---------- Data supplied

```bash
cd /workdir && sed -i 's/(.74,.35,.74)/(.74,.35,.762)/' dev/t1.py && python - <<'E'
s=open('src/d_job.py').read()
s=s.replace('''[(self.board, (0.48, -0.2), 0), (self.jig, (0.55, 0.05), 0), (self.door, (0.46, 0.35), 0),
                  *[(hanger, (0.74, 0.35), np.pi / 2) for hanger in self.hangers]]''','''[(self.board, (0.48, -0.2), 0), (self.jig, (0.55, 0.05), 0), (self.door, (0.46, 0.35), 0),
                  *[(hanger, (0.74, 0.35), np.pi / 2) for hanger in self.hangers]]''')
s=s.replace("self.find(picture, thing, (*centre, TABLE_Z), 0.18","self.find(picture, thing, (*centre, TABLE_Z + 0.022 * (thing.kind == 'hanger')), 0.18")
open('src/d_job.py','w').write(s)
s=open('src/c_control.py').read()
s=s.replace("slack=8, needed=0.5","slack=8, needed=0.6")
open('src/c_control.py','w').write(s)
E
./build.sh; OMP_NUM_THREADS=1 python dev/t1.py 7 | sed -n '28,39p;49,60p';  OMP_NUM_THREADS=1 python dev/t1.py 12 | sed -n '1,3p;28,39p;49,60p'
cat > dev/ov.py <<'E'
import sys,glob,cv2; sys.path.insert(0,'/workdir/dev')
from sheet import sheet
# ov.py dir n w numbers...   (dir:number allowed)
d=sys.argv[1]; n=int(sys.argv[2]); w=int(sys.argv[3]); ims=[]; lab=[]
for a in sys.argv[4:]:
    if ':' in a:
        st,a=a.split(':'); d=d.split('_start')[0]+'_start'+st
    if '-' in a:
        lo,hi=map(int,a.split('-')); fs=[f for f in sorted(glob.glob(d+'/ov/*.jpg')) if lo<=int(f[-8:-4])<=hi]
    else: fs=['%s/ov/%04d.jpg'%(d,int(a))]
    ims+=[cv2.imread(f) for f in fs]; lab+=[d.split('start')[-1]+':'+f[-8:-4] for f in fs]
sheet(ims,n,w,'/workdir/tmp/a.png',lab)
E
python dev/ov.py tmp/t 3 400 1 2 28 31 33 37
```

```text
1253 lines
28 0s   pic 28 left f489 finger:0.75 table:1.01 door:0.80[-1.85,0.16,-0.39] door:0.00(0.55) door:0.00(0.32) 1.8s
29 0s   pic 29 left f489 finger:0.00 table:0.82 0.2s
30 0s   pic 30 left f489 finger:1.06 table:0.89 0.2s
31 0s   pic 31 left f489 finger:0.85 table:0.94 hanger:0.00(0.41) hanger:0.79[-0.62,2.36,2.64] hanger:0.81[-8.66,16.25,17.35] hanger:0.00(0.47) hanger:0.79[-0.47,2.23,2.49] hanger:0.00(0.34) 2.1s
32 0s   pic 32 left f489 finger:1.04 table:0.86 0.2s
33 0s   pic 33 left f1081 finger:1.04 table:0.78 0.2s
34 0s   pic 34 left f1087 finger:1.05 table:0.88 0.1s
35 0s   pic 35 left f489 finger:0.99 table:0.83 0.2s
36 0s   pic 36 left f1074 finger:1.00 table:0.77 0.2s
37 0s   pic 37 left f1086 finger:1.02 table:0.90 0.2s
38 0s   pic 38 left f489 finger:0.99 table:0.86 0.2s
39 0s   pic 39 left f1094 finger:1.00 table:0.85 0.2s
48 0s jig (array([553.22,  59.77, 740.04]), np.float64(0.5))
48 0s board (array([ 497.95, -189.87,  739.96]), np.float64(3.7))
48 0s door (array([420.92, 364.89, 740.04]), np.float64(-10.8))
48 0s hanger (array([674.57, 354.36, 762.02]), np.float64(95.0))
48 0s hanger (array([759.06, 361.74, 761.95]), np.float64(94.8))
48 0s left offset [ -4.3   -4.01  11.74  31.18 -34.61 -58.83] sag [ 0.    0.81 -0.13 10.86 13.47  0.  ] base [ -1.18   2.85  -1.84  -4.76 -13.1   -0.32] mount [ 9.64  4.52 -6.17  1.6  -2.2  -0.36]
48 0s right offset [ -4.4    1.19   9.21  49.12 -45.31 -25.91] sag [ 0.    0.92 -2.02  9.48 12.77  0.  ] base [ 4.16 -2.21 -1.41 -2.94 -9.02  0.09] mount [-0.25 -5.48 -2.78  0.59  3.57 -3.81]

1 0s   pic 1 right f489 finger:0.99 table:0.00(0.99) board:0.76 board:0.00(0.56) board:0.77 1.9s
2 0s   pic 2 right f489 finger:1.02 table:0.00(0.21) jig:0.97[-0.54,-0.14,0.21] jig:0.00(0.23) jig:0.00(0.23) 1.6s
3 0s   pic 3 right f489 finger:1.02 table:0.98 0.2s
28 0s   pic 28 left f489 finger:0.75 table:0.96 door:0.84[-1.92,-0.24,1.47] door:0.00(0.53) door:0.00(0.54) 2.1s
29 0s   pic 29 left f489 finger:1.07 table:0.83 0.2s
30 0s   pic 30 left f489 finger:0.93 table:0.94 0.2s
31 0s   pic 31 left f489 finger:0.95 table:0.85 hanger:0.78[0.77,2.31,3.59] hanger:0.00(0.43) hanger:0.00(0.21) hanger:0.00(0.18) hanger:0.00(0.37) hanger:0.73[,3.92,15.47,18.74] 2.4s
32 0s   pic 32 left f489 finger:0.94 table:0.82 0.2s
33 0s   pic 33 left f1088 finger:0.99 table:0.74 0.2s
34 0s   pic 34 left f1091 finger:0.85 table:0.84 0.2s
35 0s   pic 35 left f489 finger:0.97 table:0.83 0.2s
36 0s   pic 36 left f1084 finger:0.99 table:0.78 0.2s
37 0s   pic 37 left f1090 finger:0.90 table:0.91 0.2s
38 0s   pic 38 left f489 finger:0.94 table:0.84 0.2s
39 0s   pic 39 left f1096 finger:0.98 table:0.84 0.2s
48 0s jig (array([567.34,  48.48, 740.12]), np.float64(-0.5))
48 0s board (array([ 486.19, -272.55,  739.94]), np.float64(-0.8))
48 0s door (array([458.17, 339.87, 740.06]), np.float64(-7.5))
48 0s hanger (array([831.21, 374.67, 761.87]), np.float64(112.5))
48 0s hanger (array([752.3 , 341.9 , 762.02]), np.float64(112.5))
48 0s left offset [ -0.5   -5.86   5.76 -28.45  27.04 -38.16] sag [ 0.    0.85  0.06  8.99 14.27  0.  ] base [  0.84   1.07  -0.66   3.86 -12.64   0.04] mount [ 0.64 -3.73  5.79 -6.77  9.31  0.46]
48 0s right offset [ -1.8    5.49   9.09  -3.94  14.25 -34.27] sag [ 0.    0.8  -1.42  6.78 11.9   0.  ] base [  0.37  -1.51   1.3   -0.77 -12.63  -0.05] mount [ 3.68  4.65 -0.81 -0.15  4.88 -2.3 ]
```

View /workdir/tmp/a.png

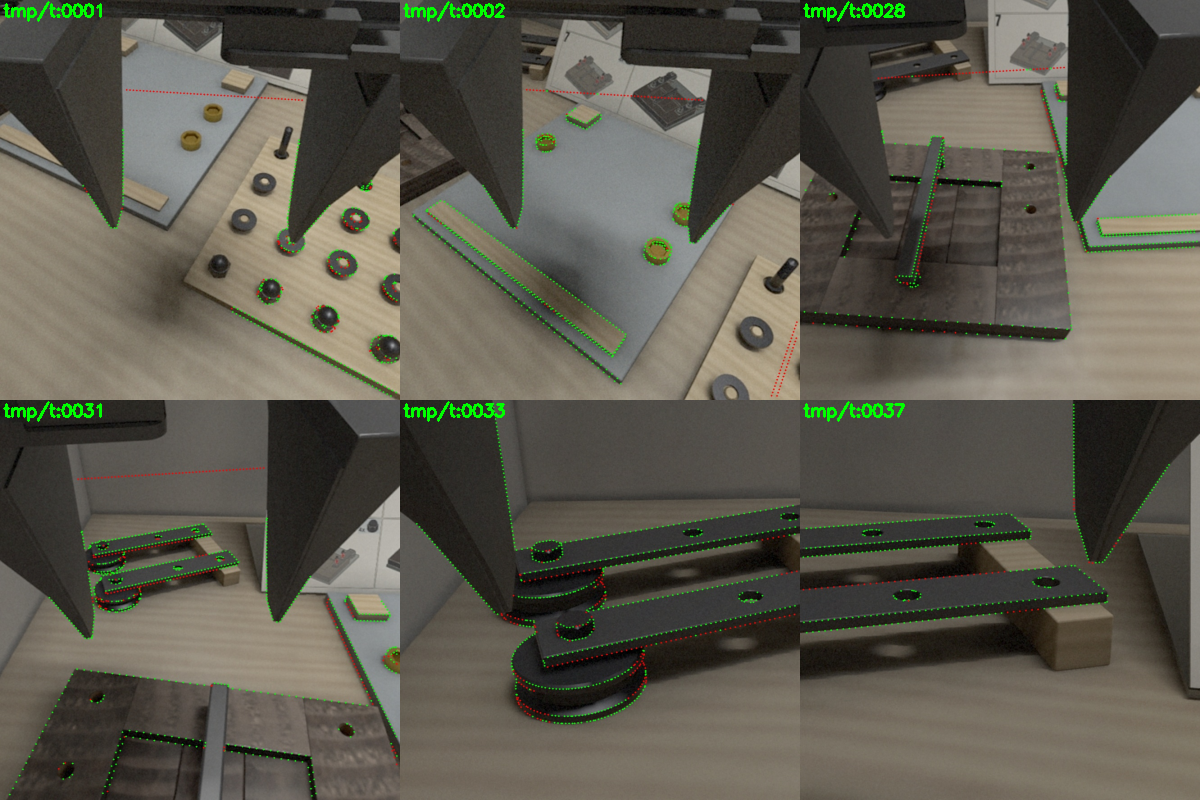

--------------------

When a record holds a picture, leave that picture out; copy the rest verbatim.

```bash
cd /workdir && sed -i 's/(.74,.35,.74)/(.74,.35,.762)/' dev/t1.py && python - <<'E'
s=open('src/d_job.py').read()
s=s.replace('''[(self.board, (0.48, -0.2), 0), (self.jig, (0.55, 0.05), 0), (self.door, (0.46, 0.35), 0),
                  *[(hanger, (0.74, 0.35), np.pi / 2) for hanger in self.hangers]]''','''[(self.board, (0.48, -0.2), 0), (self.jig, (0.55, 0.05), 0), (self.door, (0.46, 0.35), 0),
                  *[(hanger, (0.74, 0.35), np.pi / 2) for hanger in self.hangers]]''')
s=s.replace("self.find(picture, thing, (*centre, TABLE_Z), 0.18","self.find(picture, thing, (*centre, TABLE_Z + 0.022 * (thing.kind == 'hanger')), 0.18")
open('src/d_job.py','w').write(s)
s=open('src/c_control.py').read()
s=s.replace("slack=8, needed=0.5","slack=8, needed=0.6")
open('src/c_control.py','w').write(s)
E
./build.sh; OMP_NUM_THREADS=1 python dev/t1.py 7 | sed -n '28,39p;49,60p';  OMP_NUM_THREADS=1 python dev/t1.py 12 | sed -n '1,3p;28,39p;49,60p'
cat > dev/ov.py <<'E'
import sys,glob,cv2; sys.path.insert(0,'/workdir/dev')
from sheet import sheet
# ov.py dir n w numbers...   (dir:number allowed)
d=sys.argv[1]; n=int(sys.argv[2]); w=int(sys.argv[3]); ims=[]; lab=[]
for a in sys.argv[4:]:
    if ':' in a:
        st,a=a.split(':'); d=d.split('_start')[0]+'_start'+st
    if '-' in a:
        lo,hi=map(int,a.split('-')); fs=[f for f in sorted(glob.glob(d+'/ov/*.jpg')) if lo<=int(f[-8:-4])<=hi]
    else: fs=['%s/ov/%04d.jpg'%(d,int(a))]
    ims+=[cv2.imread(f) for f in fs]; lab+=[d.split('start')[-1]+':'+f[-8:-4] for f in fs]
sheet(ims,n,w,'/workdir/tmp/a.png',lab)
E
python dev/ov.py tmp/t 3 400 1 2 28 31 33 37
```

```text
1253 lines
28 0s   pic 28 left f489 finger:0.75 table:1.01 door:0.80[-1.85,0.16,-0.39] door:0.00(0.55) door:0.00(0.32) 1.8s
29 0s   pic 29 left f489 finger:0.00 table:0.82 0.2s
30 0s   pic 30 left f489 finger:1.06 table:0.89 0.2s
31 0s   pic 31 left f489 finger:0.85 table:0.94 hanger:0.00(0.41) hanger:0.79[-0.62,2.36,2.64] hanger:0.81[-8.66,16.25,17.35] hanger:0.00(0.47) hanger:0.79[-0.47,2.23,2.49] hanger:0.00(0.34) 2.1s
32 0s   pic 32 left f489 finger:1.04 table:0.86 0.2s
33 0s   pic 33 left f1081 finger:1.04 table:0.78 0.2s
34 0s   pic 34 left f1087 finger:1.05 table:0.88 0.1s
35 0s   pic 35 left f489 finger:0.99 table:0.83 0.2s
36 0s   pic 36 left f1074 finger:1.00 table:0.77 0.2s
37 0s   pic 37 left f1086 finger:1.02 table:0.90 0.2s
38 0s   pic 38 left f489 finger:0.99 table:0.86 0.2s
39 0s   pic 39 left f1094 finger:1.00 table:0.85 0.2s
48 0s jig (array([553.22,  59.77, 740.04]), np.float64(0.5))
48 0s board (array([ 497.95, -189.87,  739.96]), np.float64(3.7))
48 0s door (array([420.92, 364.89, 740.04]), np.float64(-10.8))
48 0s hanger (array([674.57, 354.36, 762.02]), np.float64(95.0))
48 0s hanger (array([759.06, 361.74, 761.95]), np.float64(94.8))
48 0s left offset [ -4.3   -4.01  11.74  31.18 -34.61 -58.83] sag [ 0.    0.81 -0.13 10.86 13.47  0.  ] base [ -1.18   2.85  -1.84  -4.76 -13.1   -0.32] mount [ 9.64  4.52 -6.17  1.6  -2.2  -0.36]
48 0s right offset [ -4.4    1.19   9.21  49.12 -45.31 -25.91] sag [ 0.    0.92 -2.02  9.48 12.77  0.  ] base [ 4.16 -2.21 -1.41 -2.94 -9.02  0.09] mount [-0.25 -5.48 -2.78  0.59  3.57 -3.81]

1 0s   pic 1 right f489 finger:0.99 table:0.00(0.99) board:0.76 board:0.00(0.56) board:0.77 1.9s
2 0s   pic 2 right f489 finger:1.02 table:0.00(0.21) jig:0.97[-0.54,-0.14,0.21] jig:0.00(0.23) jig:0.00(0.23) 1.6s
3 0s   pic 3 right f489 finger:1.02 table:0.98 0.2s
28 0s   pic 28 left f489 finger:0.75 table:0.96 door:0.84[-1.92,-0.24,1.47] door:0.00(0.53) door:0.00(0.54) 2.1s
29 0s   pic 29 left f489 finger:1.07 table:0.83 0.2s
30 0s   pic 30 left f489 finger:0.93 table:0.94 0.2s
31 0s   pic 31 left f489 finger:0.95 table:0.85 hanger:0.78[0.77,2.31,3.59] hanger:0.00(0.43) hanger:0.00(0.21) hanger:0.00(0.18) hanger:0.00(0.37) hanger:0.73[,3.92,15.47,18.74] 2.4s
32 0s   pic 32 left f489 finger:0.94 table:0.82 0.2s
33 0s   pic 33 left f1088 finger:0.99 table:0.74 0.2s
34 0s   pic 34 left f1091 finger:0.85 table:0.84 0.2s
35 0s   pic 35 left f489 finger:0.97 table:0.83 0.2s
36 0s   pic 36 left f1084 finger:0.99 table:0.78 0.2s
37 0s   pic 37 left f1090 finger:0.90 table:0.91 0.2s
38 0s   pic 38 left f489 finger:0.94 table:0.84 0.2s
39 0s   pic 39 left f1096 finger:0.98 table:0.84 0.2s
48 0s jig (array([567.34,  48.48, 740.12]), np.float64(-0.5))
48 0s board (array([ 486.19, -272.55,  739.94]), np.float64(-0.8))
48 0s door (array([458.17, 339.87, 740.06]), np.float64(-7.5))
48 0s hanger (array([831.21, 374.67, 761.87]), np.float64(112.5))
48 0s hanger (array([752.3 , 341.9 , 762.02]), np.float64(112.5))
48 0s left offset [ -0.5   -5.86   5.76 -28.45  27.04 -38.16] sag [ 0.    0.85  0.06  8.99 14.27  0.  ] base [  0.84   1.07  -0.66   3.86 -12.64   0.04] mount [ 0.64 -3.73  5.79 -6.77  9.31  0.46]
48 0s right offset [ -1.8    5.49   9.09  -3.94  14.25 -34.27] sag [ 0.    0.8  -1.42  6.78 11.9   0.  ] base [  0.37  -1.51   1.3   -0.77 -12.63  -0.05] mount [ 3.68  4.65 -0.81 -0.15  4.88 -2.3 ]
```

View /workdir/tmp/a.png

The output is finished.